I also spotted stair guards, and they looked miserable.
Sitting in a little hut facing the stairway were three people. Each one wore two or three of those white cloaks, but the same tiny shoes. Two had their arms folded with hands inside their armpits, but one’s sleeves hung floppily empty. I saw little pink fingers poking up through her collar as she breathed on her hands. The man on her left was frowning so hard his wrinkles looked like creases, and another man had his head down against his chest.
I was about two circuits up when one bumped another and pointed at me. They spoke among themselves, and someone ran off. I couldn’t very well turn around now, so I kept going. Before long several more guards arrived with one among them who seemed in charge, a dark-skinned Malician woman with her hair done up like two cacti. They stood informally at the bottom of the stairs, waiting.
Half a circuit up, I paused, tried to shake off the cold, and decided what I wanted to say. I adjusted my clothing and gear into the most comfortable manner. Then I walked down with fingertips on the railing.
The waiting party said nothing as they stood at attention, watching.
On a hunch, I stuck my both hands into my pockets as I stepped down onto the wide marble landing, and the lady in charge said, “On bound law, do not move.”
“Okay.” I did not move my hands out of my pockets.
“I am Eparch Tel Viv. Who are you?”
“Astrologamage Elegy.”
Official people tend to like following their own rhythm, so I let her go.
“Astrologamage Elegy, you have entered Karesh Ni. Do you have a mark of passage?”
“No.”
“Then you are detained and shall come with me for questioning. Do you have any remarks?”
“I’m here to see Hierophant Amon Tim,” I said.
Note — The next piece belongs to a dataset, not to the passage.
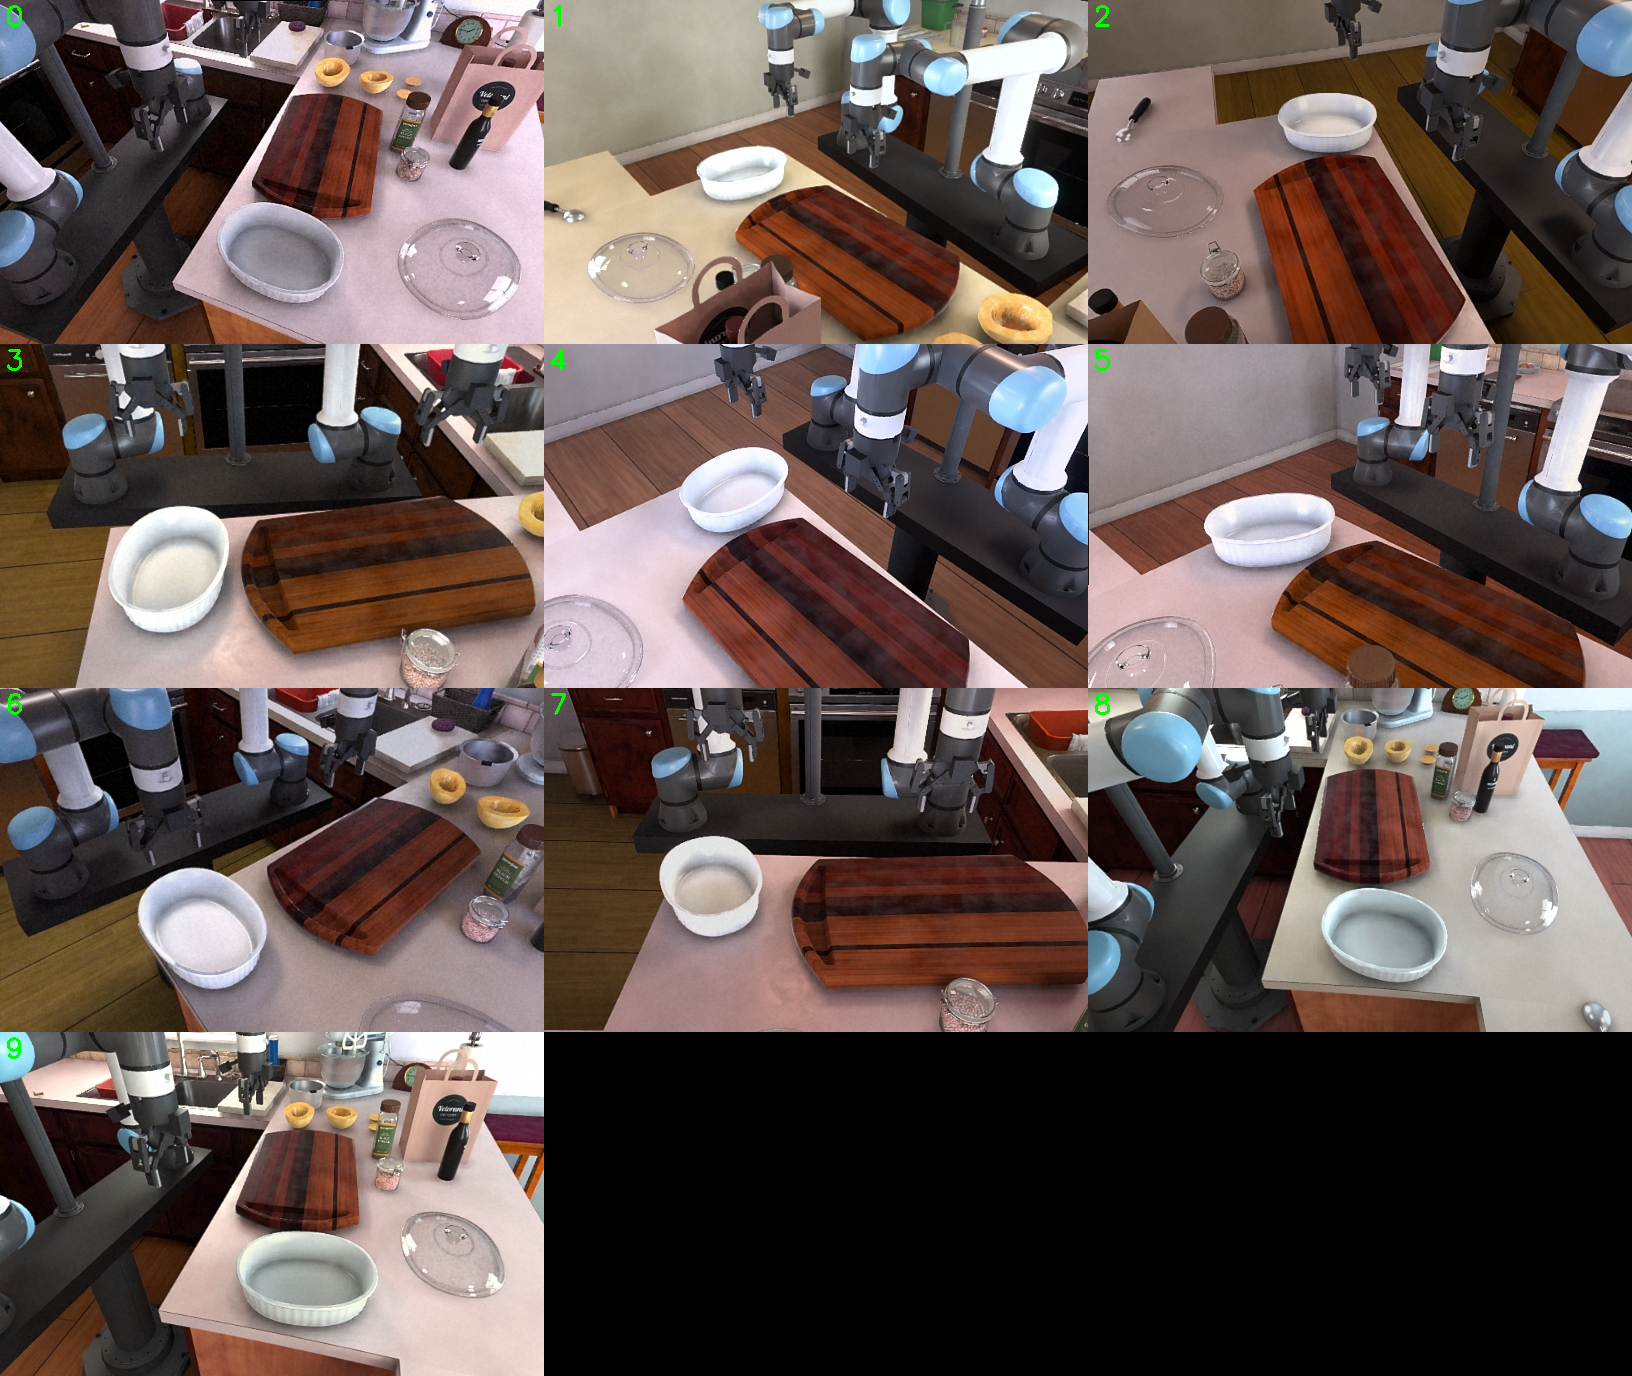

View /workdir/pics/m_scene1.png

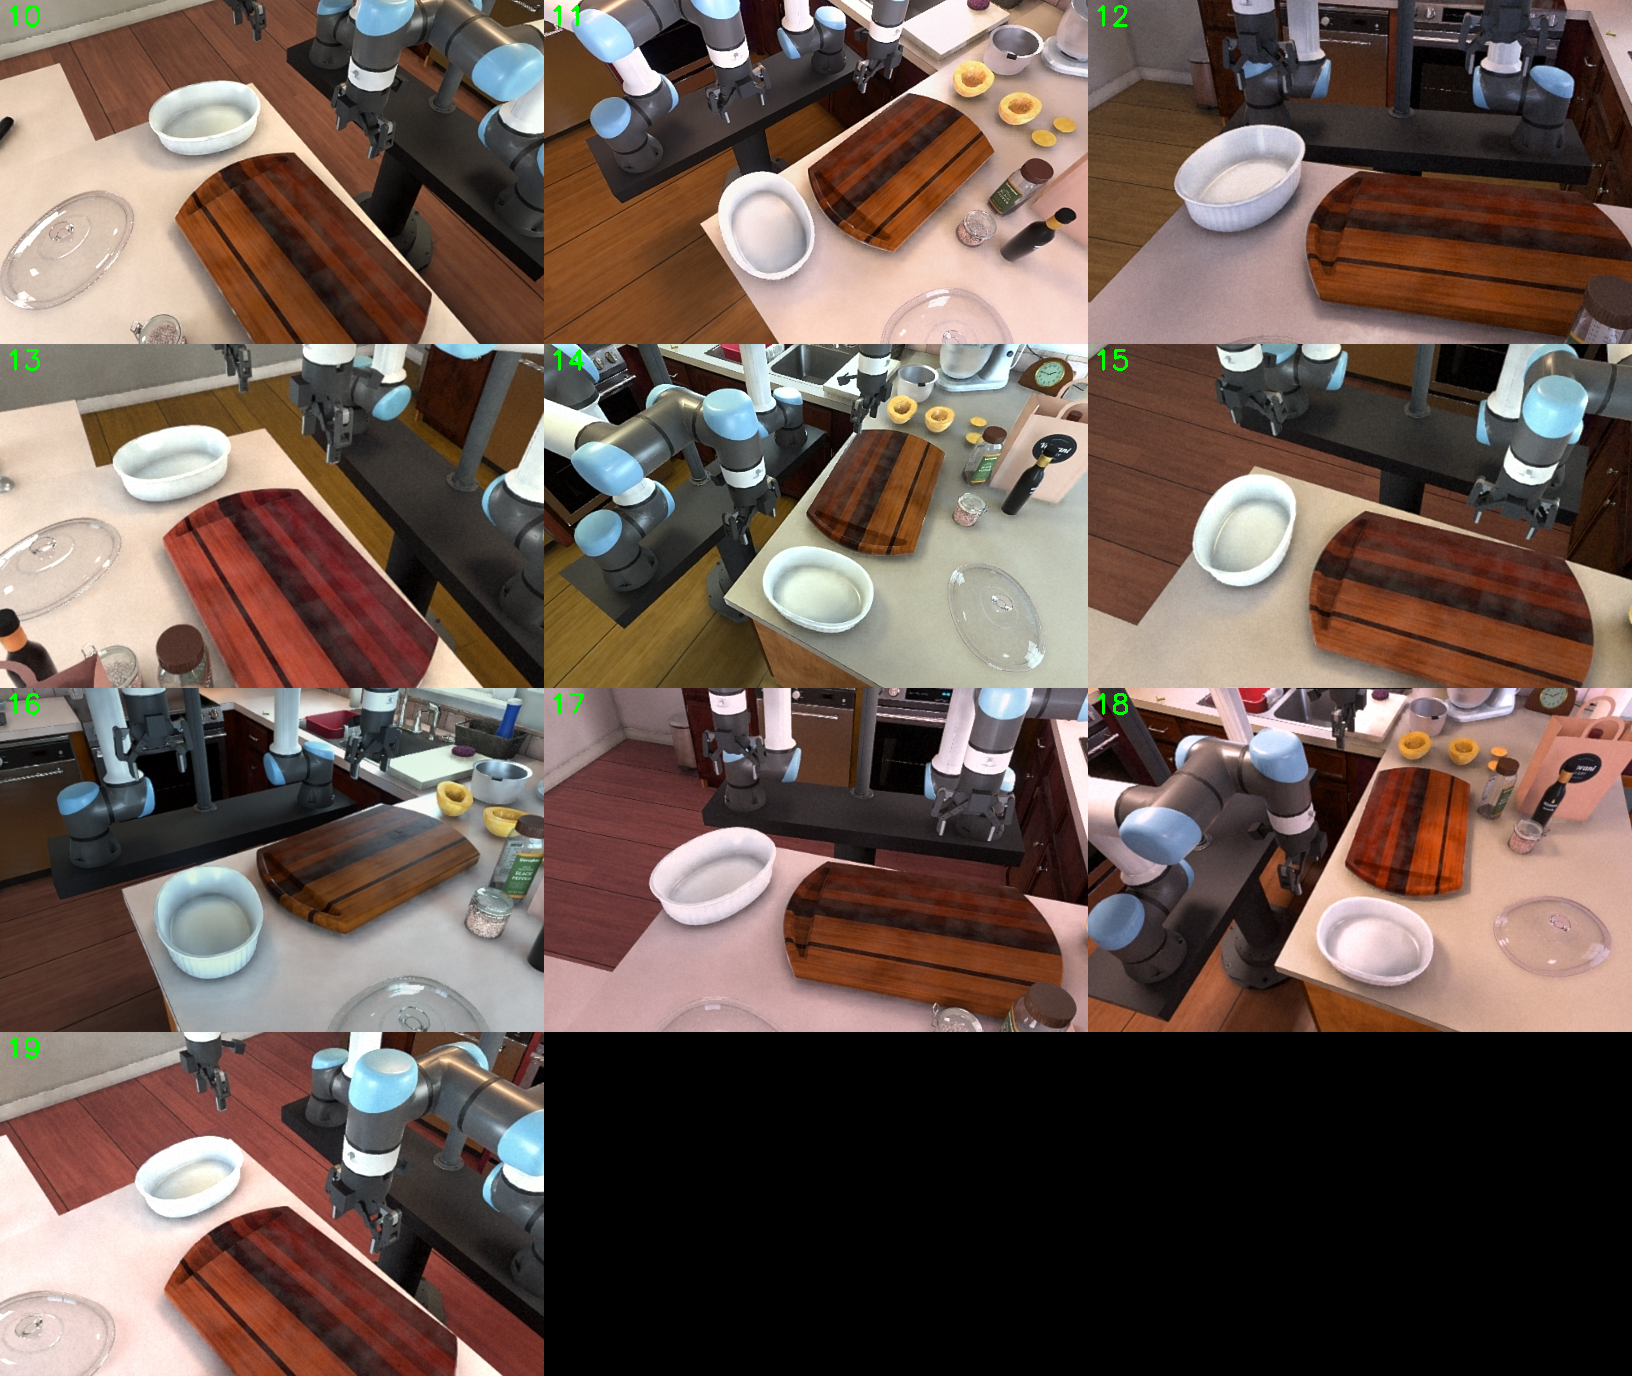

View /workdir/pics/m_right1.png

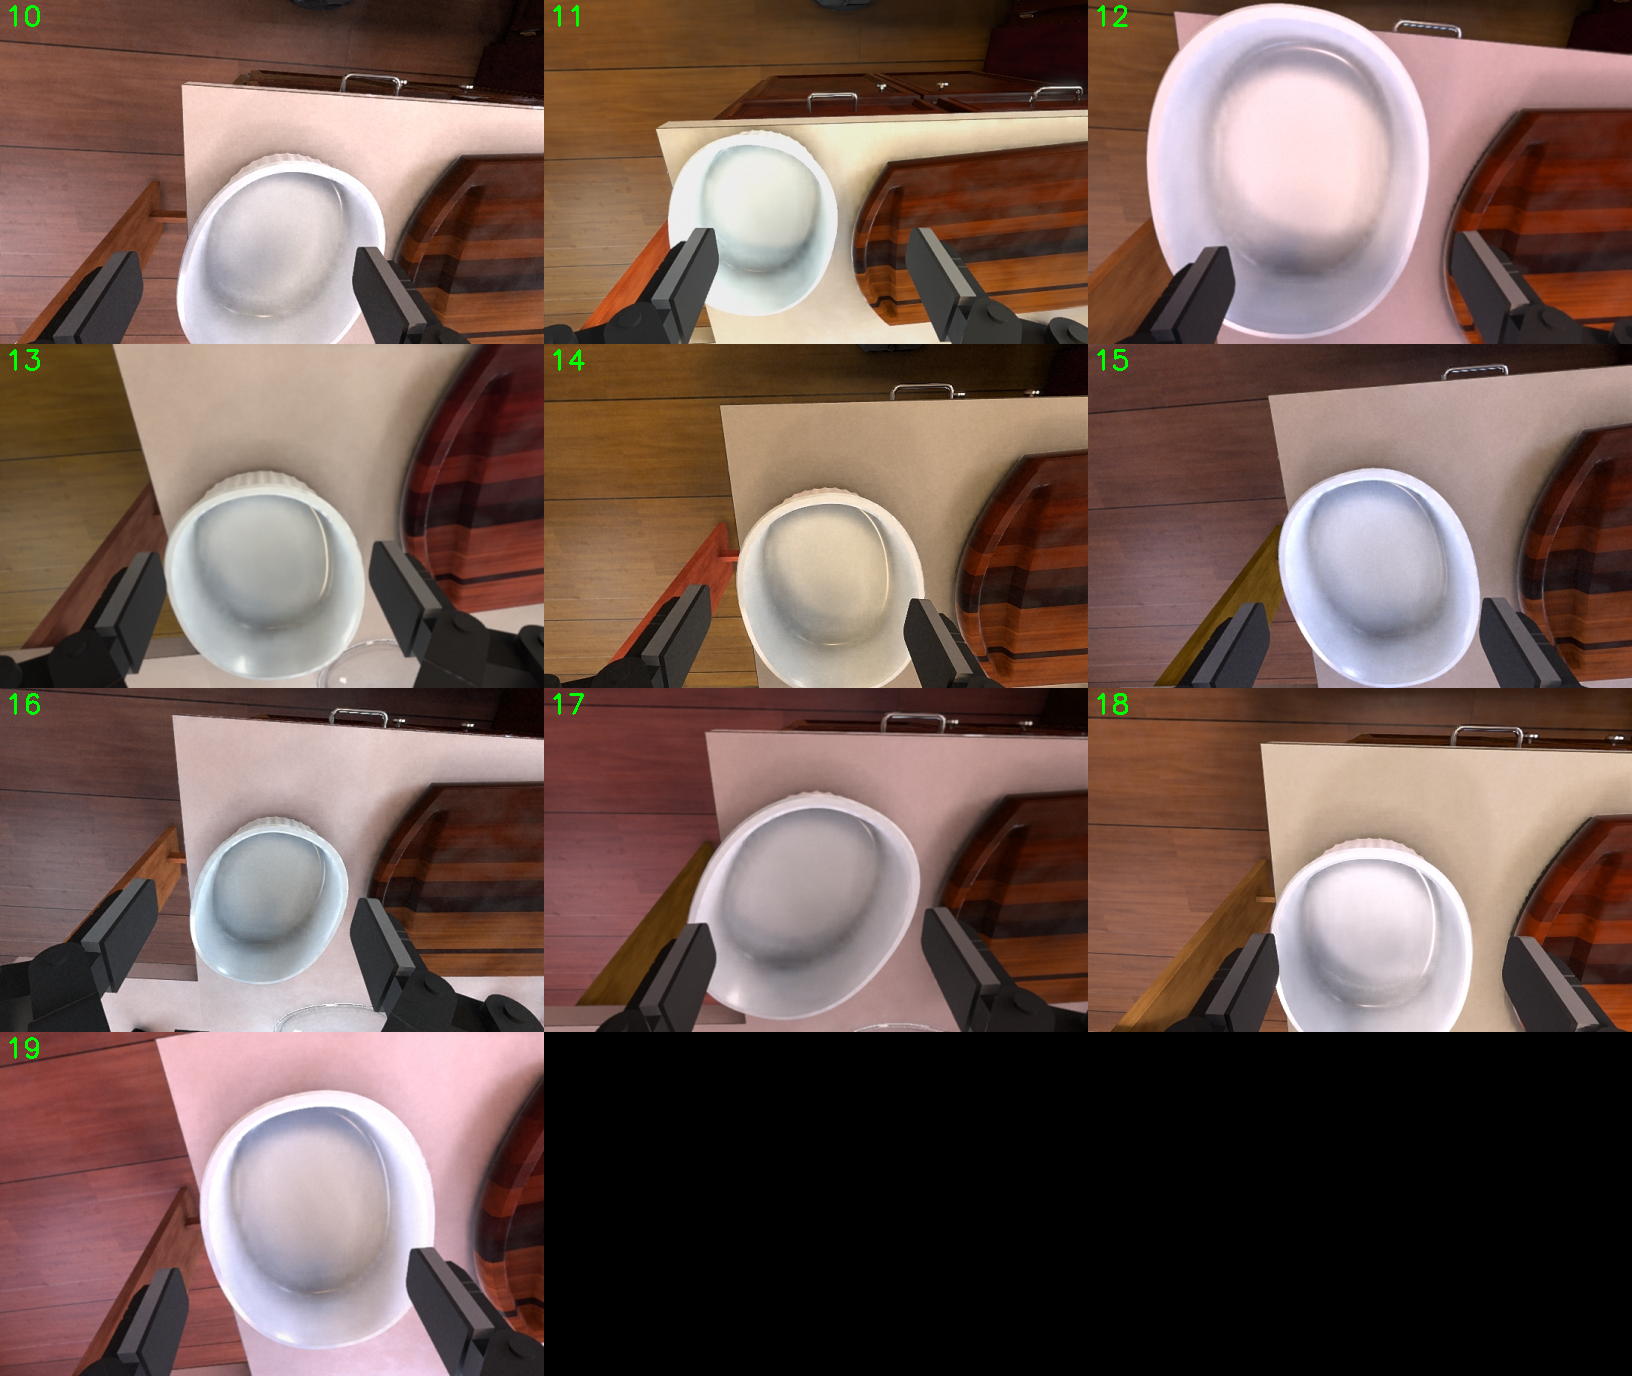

She gave me side-eye while the guards stared straight ahead or turned their necks to stare at me.
“We’ll see about that. Hospitaller Ain Var, bind her hands and feed.”
The original lady guard, there were three there now not including Tel Viv, said, “Ma’am,” and took some white ribbons from her pocket. She looked like she’d been holding them while she waited.
Detaining seemed much like being arrested. They searched me and found the knives in my sleeves, belts, and boots. They missed two. We didn’t talk. The guards in the hut rotated, and Tel Viv lead the rest away.
We passed rows of sterile white houses with dead lawns out and empty gardens. Frozen watercourses, dry fountains, pristine white pathways swept of old leaves branched off the roads we followed, looking like they’d been carved of ice. The whole city, glorious, elegant, and polished, looked like some abominable dream in crystal. I was so tired.
People had told me about this. I didn’t listen. Mountaineers, Malicians, the incomprehensible people who voluntarily live even further north than Malice: they talk about how the cold wakes you up at first but then puts you to sleep, confuses your brain, and makes you stupid. I’m not stupid, so I’d just ignored them when they said the cold does it. But I was suffering the cold now, and it wasn’t some brutal, anguish of suffering. I wasn’t being cut by blades or burned with irons. I was just cold, miserable, dumb, and I hated it. The only way I could fight back against the cold was not complaining, so I walked along as silent as everyone else, as silent as the ghost-shaped people who watched from the rowhouses, as silent as the houses themselves. We entered the white lotus palace, veined with glittering quartz, and shaped like a blossom opening to the moon. It was, I would learn, the Sunset Basilica, and it had been made by humans imitating elves.